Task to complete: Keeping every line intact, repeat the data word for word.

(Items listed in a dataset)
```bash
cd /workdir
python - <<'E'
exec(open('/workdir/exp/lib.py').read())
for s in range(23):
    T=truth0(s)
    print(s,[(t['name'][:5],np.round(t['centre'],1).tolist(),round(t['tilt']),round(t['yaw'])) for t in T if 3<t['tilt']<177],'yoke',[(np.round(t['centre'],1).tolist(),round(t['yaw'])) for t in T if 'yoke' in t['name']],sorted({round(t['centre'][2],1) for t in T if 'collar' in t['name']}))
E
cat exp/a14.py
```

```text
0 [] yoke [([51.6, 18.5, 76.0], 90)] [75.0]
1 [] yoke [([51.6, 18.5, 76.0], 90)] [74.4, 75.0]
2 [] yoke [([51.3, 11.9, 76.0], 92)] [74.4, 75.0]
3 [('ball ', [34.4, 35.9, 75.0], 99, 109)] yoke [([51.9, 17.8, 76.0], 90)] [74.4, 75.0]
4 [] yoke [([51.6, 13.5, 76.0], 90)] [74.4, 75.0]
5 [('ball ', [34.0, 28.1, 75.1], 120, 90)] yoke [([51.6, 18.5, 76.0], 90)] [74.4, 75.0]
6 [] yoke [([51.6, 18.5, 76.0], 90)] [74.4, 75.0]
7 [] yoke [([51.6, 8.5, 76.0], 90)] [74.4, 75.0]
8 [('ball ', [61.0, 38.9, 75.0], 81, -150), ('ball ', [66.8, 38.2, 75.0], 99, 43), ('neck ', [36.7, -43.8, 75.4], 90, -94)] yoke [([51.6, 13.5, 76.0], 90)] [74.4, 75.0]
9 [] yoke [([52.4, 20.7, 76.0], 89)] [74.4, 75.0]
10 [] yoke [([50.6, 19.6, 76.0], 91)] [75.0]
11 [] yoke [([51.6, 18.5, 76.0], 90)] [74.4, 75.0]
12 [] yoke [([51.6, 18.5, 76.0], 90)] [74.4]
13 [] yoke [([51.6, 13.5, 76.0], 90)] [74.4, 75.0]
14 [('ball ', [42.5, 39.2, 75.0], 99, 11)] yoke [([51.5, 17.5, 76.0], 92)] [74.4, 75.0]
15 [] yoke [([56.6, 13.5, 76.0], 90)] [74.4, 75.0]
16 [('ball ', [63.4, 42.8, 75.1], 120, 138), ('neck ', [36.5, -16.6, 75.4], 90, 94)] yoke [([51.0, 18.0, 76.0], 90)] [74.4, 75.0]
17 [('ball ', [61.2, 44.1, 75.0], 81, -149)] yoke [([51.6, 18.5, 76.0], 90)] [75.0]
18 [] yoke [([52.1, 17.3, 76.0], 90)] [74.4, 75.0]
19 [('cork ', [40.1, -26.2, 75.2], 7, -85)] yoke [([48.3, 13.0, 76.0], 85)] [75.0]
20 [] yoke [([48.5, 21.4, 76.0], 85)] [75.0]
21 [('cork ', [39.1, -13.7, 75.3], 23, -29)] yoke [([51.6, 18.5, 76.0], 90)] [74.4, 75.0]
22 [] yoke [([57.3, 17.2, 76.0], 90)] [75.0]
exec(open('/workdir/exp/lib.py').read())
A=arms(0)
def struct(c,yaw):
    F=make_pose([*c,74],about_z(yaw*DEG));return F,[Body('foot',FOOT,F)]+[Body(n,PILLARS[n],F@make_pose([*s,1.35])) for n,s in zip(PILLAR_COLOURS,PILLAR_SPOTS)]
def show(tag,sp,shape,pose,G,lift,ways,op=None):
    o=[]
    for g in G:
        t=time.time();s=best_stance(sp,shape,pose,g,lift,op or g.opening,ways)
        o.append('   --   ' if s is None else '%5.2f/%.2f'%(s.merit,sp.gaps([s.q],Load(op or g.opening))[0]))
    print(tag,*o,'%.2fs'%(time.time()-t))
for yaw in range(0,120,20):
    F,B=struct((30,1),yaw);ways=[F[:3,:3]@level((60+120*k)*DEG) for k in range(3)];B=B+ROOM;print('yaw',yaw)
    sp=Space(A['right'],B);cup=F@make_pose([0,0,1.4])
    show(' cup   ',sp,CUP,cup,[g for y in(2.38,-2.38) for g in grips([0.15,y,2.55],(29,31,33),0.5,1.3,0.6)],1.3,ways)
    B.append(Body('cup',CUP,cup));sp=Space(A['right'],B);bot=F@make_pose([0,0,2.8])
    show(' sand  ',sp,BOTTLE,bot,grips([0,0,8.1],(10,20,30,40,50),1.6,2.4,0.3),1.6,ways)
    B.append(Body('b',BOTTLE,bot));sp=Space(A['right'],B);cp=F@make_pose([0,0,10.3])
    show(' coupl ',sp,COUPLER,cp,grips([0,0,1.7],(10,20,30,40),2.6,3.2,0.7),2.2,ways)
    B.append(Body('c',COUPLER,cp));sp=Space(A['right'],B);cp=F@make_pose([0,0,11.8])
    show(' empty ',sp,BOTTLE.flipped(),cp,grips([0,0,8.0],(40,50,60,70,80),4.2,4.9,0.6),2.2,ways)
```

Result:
```bash
cd /workdir
python - <<'E'
exec(open('/workdir/exp/lib.py').read())
for s in range(23):
    T=truth0(s)
    print(s,[(t['name'][:5],np.round(t['centre'],1).tolist(),round(t['tilt']),round(t['yaw'])) for t in T if 3<t['tilt']<177],'yoke',[(np.round(t['centre'],1).tolist(),round(t['yaw'])) for t in T if 'yoke' in t['name']],sorted({round(t['centre'][2],1) for t in T if 'collar' in t['name']}))
E
cat exp/a14.py
```

```text
0 [] yoke [([51.6, 18.5, 76.0], 90)] [75.0]
1 [] yoke [([51.6, 18.5, 76.0], 90)] [74.4, 75.0]
2 [] yoke [([51.3, 11.9, 76.0], 92)] [74.4, 75.0]
3 [('ball ', [34.4, 35.9, 75.0], 99, 109)] yoke [([51.9, 17.8, 76.0], 90)] [74.4, 75.0]
4 [] yoke [([51.6, 13.5, 76.0], 90)] [74.4, 75.0]
5 [('ball ', [34.0, 28.1, 75.1], 120, 90)] yoke [([51.6, 18.5, 76.0], 90)] [74.4, 75.0]
6 [] yoke [([51.6, 18.5, 76.0], 90)] [74.4, 75.0]
7 [] yoke [([51.6, 8.5, 76.0], 90)] [74.4, 75.0]
8 [('ball ', [61.0, 38.9, 75.0], 81, -150), ('ball ', [66.8, 38.2, 75.0], 99, 43), ('neck ', [36.7, -43.8, 75.4], 90, -94)] yoke [([51.6, 13.5, 76.0], 90)] [74.4, 75.0]
9 [] yoke [([52.4, 20.7, 76.0], 89)] [74.4, 75.0]
10 [] yoke [([50.6, 19.6, 76.0], 91)] [75.0]
11 [] yoke [([51.6, 18.5, 76.0], 90)] [74.4, 75.0]
12 [] yoke [([51.6, 18.5, 76.0], 90)] [74.4]
13 [] yoke [([51.6, 13.5, 76.0], 90)] [74.4, 75.0]
14 [('ball ', [42.5, 39.2, 75.0], 99, 11)] yoke [([51.5, 17.5, 76.0], 92)] [74.4, 75.0]
15 [] yoke [([56.6, 13.5, 76.0], 90)] [74.4, 75.0]
16 [('ball ', [63.4, 42.8, 75.1], 120, 138), ('neck ', [36.5, -16.6, 75.4], 90, 94)] yoke [([51.0, 18.0, 76.0], 90)] [74.4, 75.0]
17 [('ball ', [61.2, 44.1, 75.0], 81, -149)] yoke [([51.6, 18.5, 76.0], 90)] [75.0]
18 [] yoke [([52.1, 17.3, 76.0], 90)] [74.4, 75.0]
19 [('cork ', [40.1, -26.2, 75.2], 7, -85)] yoke [([48.3, 13.0, 76.0], 85)] [75.0]
20 [] yoke [([48.5, 21.4, 76.0], 85)] [75.0]
21 [('cork ', [39.1, -13.7, 75.3], 23, -29)] yoke [([51.6, 18.5, 76.0], 90)] [74.4, 75.0]
22 [] yoke [([57.3, 17.2, 76.0], 90)] [75.0]
exec(open('/workdir/exp/lib.py').read())
A=arms(0)
def struct(c,yaw):
    F=make_pose([*c,74],about_z(yaw*DEG));return F,[Body('foot',FOOT,F)]+[Body(n,PILLARS[n],F@make_pose([*s,1.35])) for n,s in zip(PILLAR_COLOURS,PILLAR_SPOTS)]
def show(tag,sp,shape,pose,G,lift,ways,op=None):
    o=[]
    for g in G:
        t=time.time();s=best_stance(sp,shape,pose,g,lift,op or g.opening,ways)
        o.append('   --   ' if s is None else '%5.2f/%.2f'%(s.merit,sp.gaps([s.q],Load(op or g.opening))[0]))
    print(tag,*o,'%.2fs'%(time.time()-t))
for yaw in range(0,120,20):
    F,B=struct((30,1),yaw);ways=[F[:3,:3]@level((60+120*k)*DEG) for k in range(3)];B=B+ROOM;print('yaw',yaw)
    sp=Space(A['right'],B);cup=F@make_pose([0,0,1.4])
    show(' cup   ',sp,CUP,cup,[g for y in(2.38,-2.38) for g in grips([0.15,y,2.55],(29,31,33),0.5,1.3,0.6)],1.3,ways)
    B.append(Body('cup',CUP,cup));sp=Space(A['right'],B);bot=F@make_pose([0,0,2.8])
    show(' sand  ',sp,BOTTLE,bot,grips([0,0,8.1],(10,20,30,40,50),1.6,2.4,0.3),1.6,ways)
    B.append(Body('b',BOTTLE,bot));sp=Space(A['right'],B);cp=F@make_pose([0,0,10.3])
    show(' coupl ',sp,COUPLER,cp,grips([0,0,1.7],(10,20,30,40),2.6,3.2,0.7),2.2,ways)
    B.append(Body('c',COUPLER,cp));sp=Space(A['right'],B);cp=F@make_pose([0,0,11.8])
    show(' empty ',sp,BOTTLE.flipped(),cp,grips([0,0,8.0],(40,50,60,70,80),4.2,4.9,0.6),2.2,ways)
```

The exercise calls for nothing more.